It’s a novel approach to concert promotion that schedules the opening act 15 minutes before the venue website suggests the doors open, but such were the conditions the admirably stoical Julianna Barwick faced at this otherwise excellent Stag & Dagger-arranged event. Unsurprisingly, her audience was a bit thin.
This was a real shame given her distinctive power as an artist. Her album The Magic Place has received richly deserved acclaim, and watching her build up its extraordinary one-woman choir through the use of samplers and loops was completely enthralling. Whilst this technology can enable, it can also render artists curiously impotent, glued to their machines on the floor. Barwick wisely uses a table, and it’s clear that she’s every bit as involved with the music itself as with the process of making it. Much of the time, her eyes are closed in thoughtful reverie.
Barwick’s music presents something of a paradox – it is at once minimal and expansive.
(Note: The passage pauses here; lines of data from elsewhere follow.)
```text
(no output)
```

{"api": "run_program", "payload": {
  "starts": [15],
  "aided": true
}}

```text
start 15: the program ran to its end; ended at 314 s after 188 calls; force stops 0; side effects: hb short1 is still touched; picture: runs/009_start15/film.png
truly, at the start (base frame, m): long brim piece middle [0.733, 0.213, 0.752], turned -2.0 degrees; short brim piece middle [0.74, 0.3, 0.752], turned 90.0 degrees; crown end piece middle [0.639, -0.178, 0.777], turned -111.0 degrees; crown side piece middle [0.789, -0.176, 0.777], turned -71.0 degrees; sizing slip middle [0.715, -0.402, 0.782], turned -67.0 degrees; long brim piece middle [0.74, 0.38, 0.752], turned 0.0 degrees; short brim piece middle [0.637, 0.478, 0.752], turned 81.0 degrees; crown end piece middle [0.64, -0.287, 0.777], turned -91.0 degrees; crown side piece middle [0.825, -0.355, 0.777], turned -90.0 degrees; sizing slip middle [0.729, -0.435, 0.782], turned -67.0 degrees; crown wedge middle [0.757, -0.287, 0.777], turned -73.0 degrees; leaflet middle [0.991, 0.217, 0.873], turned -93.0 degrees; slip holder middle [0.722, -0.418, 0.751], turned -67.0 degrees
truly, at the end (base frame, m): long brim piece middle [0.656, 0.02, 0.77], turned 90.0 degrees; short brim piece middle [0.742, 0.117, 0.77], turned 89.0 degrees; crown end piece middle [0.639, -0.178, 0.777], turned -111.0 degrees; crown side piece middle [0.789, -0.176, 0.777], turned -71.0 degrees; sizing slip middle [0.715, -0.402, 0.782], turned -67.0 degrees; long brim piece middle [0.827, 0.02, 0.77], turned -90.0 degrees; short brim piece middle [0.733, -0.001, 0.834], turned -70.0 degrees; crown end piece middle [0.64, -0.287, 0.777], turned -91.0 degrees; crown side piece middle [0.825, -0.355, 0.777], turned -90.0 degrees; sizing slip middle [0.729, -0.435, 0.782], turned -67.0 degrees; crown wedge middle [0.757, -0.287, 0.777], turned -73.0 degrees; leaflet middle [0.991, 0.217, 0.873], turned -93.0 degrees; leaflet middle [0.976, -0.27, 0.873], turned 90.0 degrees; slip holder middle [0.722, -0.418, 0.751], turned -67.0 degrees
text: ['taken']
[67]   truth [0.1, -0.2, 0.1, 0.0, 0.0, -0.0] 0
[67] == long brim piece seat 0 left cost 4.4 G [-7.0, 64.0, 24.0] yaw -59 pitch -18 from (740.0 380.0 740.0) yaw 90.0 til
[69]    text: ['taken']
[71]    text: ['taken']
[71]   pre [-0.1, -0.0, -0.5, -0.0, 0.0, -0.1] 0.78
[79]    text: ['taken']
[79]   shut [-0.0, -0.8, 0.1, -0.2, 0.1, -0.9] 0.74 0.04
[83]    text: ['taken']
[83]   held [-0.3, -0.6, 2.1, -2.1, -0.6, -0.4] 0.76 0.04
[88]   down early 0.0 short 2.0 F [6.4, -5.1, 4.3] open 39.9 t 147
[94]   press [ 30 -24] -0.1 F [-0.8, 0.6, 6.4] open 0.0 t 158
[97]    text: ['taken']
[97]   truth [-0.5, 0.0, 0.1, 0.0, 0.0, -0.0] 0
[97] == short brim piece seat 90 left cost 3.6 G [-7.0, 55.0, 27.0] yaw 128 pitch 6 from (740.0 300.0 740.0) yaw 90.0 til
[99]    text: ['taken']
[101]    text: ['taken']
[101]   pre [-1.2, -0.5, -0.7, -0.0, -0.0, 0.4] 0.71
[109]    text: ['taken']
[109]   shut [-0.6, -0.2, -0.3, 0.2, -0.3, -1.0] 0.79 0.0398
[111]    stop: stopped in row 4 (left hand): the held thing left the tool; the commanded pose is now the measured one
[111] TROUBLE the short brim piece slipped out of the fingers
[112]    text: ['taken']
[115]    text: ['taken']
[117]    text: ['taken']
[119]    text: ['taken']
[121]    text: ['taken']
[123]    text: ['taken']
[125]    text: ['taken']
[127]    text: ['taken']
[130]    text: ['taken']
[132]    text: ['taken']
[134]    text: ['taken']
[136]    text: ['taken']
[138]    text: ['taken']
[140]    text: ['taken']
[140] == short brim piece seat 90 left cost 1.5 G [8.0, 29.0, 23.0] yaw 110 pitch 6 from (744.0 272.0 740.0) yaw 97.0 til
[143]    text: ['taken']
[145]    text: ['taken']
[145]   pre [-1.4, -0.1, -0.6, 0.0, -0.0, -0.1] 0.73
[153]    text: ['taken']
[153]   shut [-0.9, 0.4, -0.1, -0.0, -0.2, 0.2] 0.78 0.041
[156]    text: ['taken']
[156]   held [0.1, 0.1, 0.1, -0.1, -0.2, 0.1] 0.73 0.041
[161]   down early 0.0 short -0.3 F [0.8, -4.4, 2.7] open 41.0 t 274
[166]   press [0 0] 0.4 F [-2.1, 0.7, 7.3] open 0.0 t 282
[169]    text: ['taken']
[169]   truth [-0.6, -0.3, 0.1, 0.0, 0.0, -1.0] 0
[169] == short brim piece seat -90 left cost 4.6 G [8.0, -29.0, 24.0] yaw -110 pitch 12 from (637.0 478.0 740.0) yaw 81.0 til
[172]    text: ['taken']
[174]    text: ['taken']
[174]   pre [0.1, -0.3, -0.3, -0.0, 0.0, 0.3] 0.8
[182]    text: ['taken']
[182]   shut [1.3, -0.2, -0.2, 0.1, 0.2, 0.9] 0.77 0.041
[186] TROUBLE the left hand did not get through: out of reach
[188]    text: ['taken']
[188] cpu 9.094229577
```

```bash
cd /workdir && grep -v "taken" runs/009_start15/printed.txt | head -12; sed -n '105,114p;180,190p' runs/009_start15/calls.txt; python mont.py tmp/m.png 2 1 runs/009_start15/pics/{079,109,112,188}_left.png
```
The limited time span on her looping system means that there are a limited number of chord changes as such but she responds to this by adding layer upon layer to the vertical harmony, making it richer and broader. Sometimes, it’s just a thickened layer of consonant beauty – at other times she emphasises peculiar dissonances. The overall effect is resonant, contemplative and beautiful.
The drummer-less drones and textures created by Emeralds are a little harder to describe or define, but are arguably no less exciting. Watching them live is something of a revelation in fact. On record, they seem serious, pensive and searching. In concert, they seem like a remarkably unconventional rock act, with Mark McGuire adopting guitar hero poses and drawing out an impressive array of often blues-based licks that sit brilliantly above the multi-faceted synth noise created by John Elliott and Steve Hauschildt.
It’s a compelling spectacle as much as it is an aural treat and appropriately overwhelming from the senses. Material from the outstanding Does It Look Like I’m Here album is developed through a sort of vigorous, iconoclastic musical attack. Amidst the layers of fuzz and noise is a heightened element of melody. There is a genuine sense of spontaneity and excitement in the way Emeralds perform.